しかし、例えばこのブログで言うと去年の年間更新日は300日ちょうどで、もし一日1000字だとしても30万字はあります。それだけの量がアドホックに書いてあれば、ほとんど保守不可能になります。というかなっています。細々とした雑務の多さが洒落にならない。書き捨てでも構わない、という場合も多いでしょうが、私の場合は過去の間違っている記述が気になります。昔の記事を削除してしまうこともできますが、今度はロングテールのアクセスを自ら減らしてしまいます。

ところで、「既存の情報にリンクして説明を省く位は今でもやっている」という意見があるかもしれません。しかしアドホックなリンクではなくて、OOBでは手続きを踏んでリンクします。例えば前回述べたような「索引」のページを作って、必ずそこを経由するようにします。つまり「記事→索引→外部」と二回リンク(→)を貼ることになります。

これは手間が増えているように見えますが、外部サイトが引越ししてURLが変わったりしたときに、索引のページだけ直せばいいので、保守性が向上します。ここで、まとめサイトに貼れば済むではないかと思われるかもしれません。しかし、そのまとめサイトが引っ越す場合も当然あるわけです。外部に丸投げせず、自サイト内でやった方が記述をコントロールできますし、アクセスも逃しません。

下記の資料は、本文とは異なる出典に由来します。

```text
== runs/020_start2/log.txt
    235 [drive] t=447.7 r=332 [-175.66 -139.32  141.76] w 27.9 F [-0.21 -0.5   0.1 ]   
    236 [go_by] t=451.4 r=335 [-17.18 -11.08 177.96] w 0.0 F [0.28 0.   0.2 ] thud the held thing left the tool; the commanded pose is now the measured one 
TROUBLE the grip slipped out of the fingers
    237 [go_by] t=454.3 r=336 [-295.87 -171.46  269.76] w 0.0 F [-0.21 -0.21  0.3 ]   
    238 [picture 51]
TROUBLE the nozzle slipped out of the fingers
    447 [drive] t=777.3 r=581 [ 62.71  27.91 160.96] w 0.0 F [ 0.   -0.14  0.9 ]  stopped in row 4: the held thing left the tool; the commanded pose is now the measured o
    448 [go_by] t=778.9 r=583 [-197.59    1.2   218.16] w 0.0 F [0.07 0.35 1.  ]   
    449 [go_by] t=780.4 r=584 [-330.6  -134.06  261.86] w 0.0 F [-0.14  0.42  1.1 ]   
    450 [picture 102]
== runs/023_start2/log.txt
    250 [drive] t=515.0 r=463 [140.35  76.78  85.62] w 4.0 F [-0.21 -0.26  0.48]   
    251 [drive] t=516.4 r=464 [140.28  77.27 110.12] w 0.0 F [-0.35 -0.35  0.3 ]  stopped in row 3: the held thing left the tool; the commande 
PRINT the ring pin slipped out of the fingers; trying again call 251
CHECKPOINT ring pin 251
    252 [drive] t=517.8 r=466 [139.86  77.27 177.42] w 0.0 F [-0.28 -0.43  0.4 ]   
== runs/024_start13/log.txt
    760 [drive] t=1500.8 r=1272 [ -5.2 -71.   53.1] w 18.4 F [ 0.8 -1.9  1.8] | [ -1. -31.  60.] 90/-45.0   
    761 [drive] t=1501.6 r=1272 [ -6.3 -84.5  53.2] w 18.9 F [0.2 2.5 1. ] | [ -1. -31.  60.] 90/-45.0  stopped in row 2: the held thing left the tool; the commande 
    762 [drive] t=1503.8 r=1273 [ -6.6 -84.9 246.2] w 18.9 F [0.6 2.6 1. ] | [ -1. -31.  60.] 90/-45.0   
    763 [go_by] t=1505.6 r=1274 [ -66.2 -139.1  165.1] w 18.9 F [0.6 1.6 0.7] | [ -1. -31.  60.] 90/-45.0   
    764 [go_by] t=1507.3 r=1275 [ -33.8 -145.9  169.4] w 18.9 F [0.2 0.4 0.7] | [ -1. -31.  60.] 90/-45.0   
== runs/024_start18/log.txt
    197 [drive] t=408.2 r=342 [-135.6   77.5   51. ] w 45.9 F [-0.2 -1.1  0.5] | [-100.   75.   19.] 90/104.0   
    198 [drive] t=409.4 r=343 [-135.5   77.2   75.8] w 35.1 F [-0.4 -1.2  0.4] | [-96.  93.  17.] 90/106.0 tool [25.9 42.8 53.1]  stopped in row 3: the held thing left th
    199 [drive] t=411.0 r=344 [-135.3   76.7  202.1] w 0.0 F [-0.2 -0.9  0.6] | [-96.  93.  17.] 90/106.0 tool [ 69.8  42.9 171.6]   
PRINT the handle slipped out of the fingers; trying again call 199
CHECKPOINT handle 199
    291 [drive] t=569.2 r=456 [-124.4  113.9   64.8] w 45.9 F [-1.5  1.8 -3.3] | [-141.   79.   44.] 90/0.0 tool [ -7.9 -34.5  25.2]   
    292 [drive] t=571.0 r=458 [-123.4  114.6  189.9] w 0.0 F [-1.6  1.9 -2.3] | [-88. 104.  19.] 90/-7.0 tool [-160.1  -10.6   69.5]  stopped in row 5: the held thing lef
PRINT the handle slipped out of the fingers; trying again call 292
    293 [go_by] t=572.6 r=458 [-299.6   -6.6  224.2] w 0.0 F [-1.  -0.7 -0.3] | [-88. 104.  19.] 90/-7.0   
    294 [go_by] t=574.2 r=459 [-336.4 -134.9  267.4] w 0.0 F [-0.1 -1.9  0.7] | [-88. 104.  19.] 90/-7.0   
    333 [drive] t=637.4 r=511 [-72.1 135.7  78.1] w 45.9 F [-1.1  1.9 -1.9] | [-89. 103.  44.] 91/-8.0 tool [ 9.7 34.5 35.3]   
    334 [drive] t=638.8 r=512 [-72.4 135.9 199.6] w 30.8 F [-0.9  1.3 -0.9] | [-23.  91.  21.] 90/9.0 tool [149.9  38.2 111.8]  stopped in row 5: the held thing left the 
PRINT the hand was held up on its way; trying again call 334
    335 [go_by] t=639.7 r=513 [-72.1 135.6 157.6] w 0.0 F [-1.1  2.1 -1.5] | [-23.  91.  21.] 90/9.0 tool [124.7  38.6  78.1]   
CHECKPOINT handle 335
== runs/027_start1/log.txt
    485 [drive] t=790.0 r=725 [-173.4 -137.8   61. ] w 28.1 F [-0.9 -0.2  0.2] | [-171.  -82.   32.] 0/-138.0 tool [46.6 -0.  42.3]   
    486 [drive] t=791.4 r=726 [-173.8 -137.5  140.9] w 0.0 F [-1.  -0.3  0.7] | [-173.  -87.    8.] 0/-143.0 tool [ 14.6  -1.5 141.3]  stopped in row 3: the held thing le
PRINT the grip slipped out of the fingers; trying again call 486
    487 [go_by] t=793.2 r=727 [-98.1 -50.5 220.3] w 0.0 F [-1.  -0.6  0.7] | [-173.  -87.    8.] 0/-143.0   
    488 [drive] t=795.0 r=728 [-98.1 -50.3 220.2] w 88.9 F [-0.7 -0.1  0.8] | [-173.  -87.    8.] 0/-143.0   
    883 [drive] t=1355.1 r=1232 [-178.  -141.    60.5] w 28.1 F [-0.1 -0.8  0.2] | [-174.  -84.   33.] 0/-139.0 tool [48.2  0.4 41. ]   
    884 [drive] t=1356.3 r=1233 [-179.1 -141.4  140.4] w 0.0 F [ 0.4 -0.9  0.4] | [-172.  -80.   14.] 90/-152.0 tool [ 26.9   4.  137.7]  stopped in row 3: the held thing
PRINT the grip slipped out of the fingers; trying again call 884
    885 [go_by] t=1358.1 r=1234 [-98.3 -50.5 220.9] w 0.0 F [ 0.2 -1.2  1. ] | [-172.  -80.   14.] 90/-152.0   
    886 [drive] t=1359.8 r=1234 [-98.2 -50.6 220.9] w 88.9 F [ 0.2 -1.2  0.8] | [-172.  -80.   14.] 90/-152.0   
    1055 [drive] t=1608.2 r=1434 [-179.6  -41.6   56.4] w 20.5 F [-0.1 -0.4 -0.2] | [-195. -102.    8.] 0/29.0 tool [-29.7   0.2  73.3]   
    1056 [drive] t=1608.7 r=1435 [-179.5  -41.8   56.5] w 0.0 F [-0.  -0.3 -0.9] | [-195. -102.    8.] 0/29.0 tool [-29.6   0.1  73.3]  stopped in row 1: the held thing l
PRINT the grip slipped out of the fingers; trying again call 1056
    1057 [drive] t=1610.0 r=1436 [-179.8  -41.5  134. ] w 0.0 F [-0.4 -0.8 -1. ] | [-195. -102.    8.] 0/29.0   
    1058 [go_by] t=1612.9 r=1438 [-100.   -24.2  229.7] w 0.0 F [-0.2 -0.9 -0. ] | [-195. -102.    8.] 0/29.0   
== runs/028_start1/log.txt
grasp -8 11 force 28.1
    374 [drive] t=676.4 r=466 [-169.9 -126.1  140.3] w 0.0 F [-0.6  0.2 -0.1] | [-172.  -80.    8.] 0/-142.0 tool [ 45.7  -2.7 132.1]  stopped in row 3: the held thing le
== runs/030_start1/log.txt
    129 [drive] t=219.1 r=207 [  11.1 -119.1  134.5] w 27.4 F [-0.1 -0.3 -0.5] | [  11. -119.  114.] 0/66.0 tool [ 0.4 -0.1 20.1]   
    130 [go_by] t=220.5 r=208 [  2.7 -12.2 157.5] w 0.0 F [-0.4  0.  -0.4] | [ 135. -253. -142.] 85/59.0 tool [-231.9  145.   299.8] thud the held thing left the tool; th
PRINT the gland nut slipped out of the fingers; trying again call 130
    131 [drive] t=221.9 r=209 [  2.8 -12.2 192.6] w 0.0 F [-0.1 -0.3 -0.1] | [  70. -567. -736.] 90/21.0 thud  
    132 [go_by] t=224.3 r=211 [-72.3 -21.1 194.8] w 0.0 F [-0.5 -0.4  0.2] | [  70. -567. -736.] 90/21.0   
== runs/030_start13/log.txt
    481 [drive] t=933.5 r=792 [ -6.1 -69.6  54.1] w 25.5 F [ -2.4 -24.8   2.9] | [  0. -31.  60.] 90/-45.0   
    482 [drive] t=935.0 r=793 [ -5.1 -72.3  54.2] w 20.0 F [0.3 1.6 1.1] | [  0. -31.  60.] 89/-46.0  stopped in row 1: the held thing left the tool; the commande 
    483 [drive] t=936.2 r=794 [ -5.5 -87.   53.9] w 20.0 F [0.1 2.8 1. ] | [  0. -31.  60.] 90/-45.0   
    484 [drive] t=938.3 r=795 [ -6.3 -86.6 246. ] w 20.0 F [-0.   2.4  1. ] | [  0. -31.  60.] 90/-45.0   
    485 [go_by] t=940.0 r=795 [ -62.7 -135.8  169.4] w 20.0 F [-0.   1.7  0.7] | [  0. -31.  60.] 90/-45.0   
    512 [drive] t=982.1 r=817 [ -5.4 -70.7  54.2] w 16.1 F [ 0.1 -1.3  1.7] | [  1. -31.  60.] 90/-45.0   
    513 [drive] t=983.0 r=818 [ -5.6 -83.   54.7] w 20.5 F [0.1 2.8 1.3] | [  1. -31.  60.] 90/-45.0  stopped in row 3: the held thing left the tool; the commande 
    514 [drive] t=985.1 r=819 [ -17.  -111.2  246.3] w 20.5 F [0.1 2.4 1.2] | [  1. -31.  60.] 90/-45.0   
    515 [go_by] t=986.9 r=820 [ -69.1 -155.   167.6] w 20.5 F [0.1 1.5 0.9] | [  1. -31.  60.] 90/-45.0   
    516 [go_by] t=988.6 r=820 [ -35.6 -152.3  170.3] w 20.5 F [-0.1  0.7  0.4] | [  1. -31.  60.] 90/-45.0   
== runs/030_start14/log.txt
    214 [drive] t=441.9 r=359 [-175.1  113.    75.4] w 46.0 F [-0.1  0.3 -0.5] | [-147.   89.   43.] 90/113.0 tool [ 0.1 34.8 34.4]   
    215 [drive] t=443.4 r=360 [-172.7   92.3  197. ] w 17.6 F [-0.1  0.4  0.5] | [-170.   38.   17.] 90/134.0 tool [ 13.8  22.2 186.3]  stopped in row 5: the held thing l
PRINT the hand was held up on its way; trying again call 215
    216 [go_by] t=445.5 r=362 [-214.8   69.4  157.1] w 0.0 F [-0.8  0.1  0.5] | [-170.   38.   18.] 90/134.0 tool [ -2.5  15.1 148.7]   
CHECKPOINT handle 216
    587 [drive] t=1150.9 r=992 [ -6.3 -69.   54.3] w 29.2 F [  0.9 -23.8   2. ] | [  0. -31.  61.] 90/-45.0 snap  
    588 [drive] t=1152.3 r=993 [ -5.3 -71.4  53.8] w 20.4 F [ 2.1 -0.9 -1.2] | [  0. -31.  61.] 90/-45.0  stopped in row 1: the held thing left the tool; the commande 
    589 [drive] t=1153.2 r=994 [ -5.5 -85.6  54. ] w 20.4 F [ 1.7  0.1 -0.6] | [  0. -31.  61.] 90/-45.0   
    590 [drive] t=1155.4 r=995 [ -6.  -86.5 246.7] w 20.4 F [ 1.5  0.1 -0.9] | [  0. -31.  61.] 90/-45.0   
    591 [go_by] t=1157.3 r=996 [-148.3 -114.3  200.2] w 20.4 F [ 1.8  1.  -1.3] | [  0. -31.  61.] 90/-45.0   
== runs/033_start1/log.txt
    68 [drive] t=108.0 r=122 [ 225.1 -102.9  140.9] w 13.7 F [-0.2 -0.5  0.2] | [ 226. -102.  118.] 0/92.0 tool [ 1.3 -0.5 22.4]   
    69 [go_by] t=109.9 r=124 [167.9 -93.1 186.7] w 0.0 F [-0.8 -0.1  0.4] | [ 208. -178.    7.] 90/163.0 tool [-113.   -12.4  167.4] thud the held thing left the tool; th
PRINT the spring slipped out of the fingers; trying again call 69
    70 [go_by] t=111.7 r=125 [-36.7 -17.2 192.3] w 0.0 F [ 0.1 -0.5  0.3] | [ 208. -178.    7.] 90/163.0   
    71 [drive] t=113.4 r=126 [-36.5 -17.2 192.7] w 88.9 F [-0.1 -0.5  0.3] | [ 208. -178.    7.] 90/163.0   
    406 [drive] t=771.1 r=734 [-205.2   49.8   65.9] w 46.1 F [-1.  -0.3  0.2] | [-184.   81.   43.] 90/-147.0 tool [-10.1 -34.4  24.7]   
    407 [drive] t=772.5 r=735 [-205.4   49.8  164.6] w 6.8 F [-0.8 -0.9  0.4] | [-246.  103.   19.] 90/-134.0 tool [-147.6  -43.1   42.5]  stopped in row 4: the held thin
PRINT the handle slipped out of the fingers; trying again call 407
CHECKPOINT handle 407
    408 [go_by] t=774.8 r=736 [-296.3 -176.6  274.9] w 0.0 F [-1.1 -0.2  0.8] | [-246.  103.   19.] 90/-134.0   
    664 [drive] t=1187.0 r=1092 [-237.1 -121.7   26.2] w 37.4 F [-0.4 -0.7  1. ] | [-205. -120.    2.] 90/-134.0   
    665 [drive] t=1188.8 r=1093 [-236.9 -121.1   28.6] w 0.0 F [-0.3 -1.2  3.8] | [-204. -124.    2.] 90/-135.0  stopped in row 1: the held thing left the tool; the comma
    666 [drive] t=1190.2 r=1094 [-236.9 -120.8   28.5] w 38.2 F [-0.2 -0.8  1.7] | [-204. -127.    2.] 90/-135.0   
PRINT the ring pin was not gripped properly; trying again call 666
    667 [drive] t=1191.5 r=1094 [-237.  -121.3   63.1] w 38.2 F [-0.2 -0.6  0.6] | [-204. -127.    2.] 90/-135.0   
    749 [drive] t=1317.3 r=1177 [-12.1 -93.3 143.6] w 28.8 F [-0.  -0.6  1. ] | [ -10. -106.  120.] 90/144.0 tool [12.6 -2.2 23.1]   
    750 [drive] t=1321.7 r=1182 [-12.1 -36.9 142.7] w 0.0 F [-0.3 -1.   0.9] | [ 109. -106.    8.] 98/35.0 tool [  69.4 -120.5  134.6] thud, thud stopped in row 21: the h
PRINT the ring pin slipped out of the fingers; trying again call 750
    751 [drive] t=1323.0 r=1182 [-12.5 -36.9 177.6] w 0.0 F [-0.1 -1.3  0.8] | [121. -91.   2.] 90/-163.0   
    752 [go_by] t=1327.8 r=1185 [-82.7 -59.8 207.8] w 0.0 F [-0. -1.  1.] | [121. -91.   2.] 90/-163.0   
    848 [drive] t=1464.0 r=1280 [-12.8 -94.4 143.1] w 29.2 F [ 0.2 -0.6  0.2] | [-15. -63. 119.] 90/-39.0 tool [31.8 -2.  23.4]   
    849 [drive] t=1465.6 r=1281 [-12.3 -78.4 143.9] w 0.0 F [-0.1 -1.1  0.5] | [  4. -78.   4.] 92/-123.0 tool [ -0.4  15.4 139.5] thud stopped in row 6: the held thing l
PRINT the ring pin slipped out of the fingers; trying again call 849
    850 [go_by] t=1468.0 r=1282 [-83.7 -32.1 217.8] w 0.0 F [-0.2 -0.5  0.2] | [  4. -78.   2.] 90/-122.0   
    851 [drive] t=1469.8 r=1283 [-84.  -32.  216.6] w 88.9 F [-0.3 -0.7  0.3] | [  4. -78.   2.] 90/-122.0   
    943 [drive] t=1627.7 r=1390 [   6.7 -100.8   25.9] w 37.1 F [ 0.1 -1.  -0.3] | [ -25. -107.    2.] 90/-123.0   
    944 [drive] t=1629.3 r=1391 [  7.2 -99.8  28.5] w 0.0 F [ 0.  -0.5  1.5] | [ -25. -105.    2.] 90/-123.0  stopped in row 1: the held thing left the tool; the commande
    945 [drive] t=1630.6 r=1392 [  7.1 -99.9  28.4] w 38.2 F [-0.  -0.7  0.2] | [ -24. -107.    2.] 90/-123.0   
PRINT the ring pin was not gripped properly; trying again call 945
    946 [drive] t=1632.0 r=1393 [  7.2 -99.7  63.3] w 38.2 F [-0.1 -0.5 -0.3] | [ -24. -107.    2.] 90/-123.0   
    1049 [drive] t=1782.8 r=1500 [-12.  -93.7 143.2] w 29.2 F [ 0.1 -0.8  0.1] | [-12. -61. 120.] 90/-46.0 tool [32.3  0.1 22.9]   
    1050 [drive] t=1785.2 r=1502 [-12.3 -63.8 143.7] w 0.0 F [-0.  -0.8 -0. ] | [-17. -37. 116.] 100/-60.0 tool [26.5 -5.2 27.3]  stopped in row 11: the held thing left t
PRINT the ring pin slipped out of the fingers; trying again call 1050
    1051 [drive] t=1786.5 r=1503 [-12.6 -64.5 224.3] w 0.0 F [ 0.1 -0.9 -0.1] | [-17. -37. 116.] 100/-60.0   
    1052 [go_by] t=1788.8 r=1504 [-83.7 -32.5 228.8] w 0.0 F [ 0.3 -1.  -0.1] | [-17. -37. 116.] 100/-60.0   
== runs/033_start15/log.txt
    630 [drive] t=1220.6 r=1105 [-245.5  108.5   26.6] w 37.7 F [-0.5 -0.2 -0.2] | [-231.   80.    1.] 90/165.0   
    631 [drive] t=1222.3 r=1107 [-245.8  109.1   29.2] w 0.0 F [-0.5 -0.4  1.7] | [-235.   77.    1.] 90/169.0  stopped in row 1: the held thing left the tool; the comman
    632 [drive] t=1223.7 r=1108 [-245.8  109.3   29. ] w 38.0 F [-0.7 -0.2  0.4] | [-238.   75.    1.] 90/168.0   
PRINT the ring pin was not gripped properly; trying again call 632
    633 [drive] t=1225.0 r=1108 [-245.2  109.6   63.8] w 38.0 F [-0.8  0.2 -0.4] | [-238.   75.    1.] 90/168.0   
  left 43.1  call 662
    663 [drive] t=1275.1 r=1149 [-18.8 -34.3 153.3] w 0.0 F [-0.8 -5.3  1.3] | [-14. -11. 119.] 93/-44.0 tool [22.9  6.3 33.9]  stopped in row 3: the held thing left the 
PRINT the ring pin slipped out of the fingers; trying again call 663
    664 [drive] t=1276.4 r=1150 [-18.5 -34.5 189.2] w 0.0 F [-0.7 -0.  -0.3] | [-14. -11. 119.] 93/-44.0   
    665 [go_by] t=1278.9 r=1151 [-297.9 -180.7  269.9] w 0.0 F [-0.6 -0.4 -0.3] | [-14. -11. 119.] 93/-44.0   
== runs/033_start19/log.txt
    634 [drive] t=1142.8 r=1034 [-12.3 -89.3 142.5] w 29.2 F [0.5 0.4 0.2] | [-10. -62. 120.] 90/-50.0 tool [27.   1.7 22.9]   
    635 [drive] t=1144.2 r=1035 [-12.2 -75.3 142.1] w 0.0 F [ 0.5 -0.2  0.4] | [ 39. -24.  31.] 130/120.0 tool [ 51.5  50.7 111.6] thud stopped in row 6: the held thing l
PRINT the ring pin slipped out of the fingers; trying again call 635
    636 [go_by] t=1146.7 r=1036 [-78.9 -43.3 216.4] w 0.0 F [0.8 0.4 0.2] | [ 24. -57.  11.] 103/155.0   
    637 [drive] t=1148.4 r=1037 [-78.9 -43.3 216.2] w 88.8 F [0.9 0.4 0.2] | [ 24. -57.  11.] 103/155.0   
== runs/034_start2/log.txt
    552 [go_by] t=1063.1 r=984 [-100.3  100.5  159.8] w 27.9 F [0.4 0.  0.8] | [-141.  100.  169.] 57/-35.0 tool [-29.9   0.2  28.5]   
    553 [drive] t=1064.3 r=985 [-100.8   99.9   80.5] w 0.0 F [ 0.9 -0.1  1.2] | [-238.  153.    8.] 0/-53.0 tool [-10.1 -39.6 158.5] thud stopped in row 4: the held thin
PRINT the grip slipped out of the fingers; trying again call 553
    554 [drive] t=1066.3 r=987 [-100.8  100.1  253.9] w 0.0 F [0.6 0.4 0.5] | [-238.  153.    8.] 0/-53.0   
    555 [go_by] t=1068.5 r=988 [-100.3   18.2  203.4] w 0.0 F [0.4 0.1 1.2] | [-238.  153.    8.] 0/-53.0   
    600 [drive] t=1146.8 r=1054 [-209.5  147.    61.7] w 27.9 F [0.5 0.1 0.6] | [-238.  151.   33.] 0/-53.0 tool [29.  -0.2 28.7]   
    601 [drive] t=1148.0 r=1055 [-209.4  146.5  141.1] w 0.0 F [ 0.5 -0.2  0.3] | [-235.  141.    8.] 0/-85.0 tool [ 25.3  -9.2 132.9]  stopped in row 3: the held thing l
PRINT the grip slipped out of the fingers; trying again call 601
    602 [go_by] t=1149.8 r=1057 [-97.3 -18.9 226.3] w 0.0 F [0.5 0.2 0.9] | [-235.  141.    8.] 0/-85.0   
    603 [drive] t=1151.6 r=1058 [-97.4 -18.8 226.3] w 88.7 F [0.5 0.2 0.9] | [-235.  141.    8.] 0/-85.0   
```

コントロールというのは、特に成人向けコンテンツなどの区分けをしたいときに有効です。漫然とそこら辺にエロ・グロ画像が貼ってあると、読者に「不快」と言われることもあるでしょう。気にしなければ済むかもしれません。しかし、特に広告や著作権などが絡んでくると、放置しておくことでリスクを抱えることもあります。管理なんて面倒くさい、ヤバくなったら消す、という逃げ方がネットでは一般的ですが、何年も続ける長期的ブログを構えたい場合に、こういう手段もある、ということです。

ところで原理だけ述べて、どうやれば実現できるのかは、あまり書いていません。昔の「ホームページ」へ戻れば時系列でないからいいかというと、CSSを使ってなかったりすると、やはり保守性が低いのでダメでしょう。前の記事のように、はてなユーザならはてなグループのキーワード機能を利用すれば、手間は掛かりません。しかしブログツールやCMS、更にそれをカスタマイズすれば、より近い機能が得られるでしょう。さらに将来的な展望としては、Ajax関連の技術が解決するかもしれません。

例えば、XMLへの完全移行によって(はてダはHTMLベース)、記事を横断した要素単位での操作ができるかもしれません。これは妄想ですが、現在でもユーザは既に認証しているので、18歳以下はこの単語は表示されないとか、問題があるIDに対しては、当たり障りのない表現に置き換わっているとか…。やや別の話になってきますが、そうなると新たな問題もまた発生するでしょう。

前回

萌え理論Blog - ブログのインデックス化

前回はブログに索引をつければ整理しやすいのではないかという話をしました。既存サービスで可能な範囲の話なので、常識的で意外性はあまりありませんでしたが、今回のOOBから振り返って見ることで、なぜそういうことがしたかったのか、が理解して頂ければ幸いです。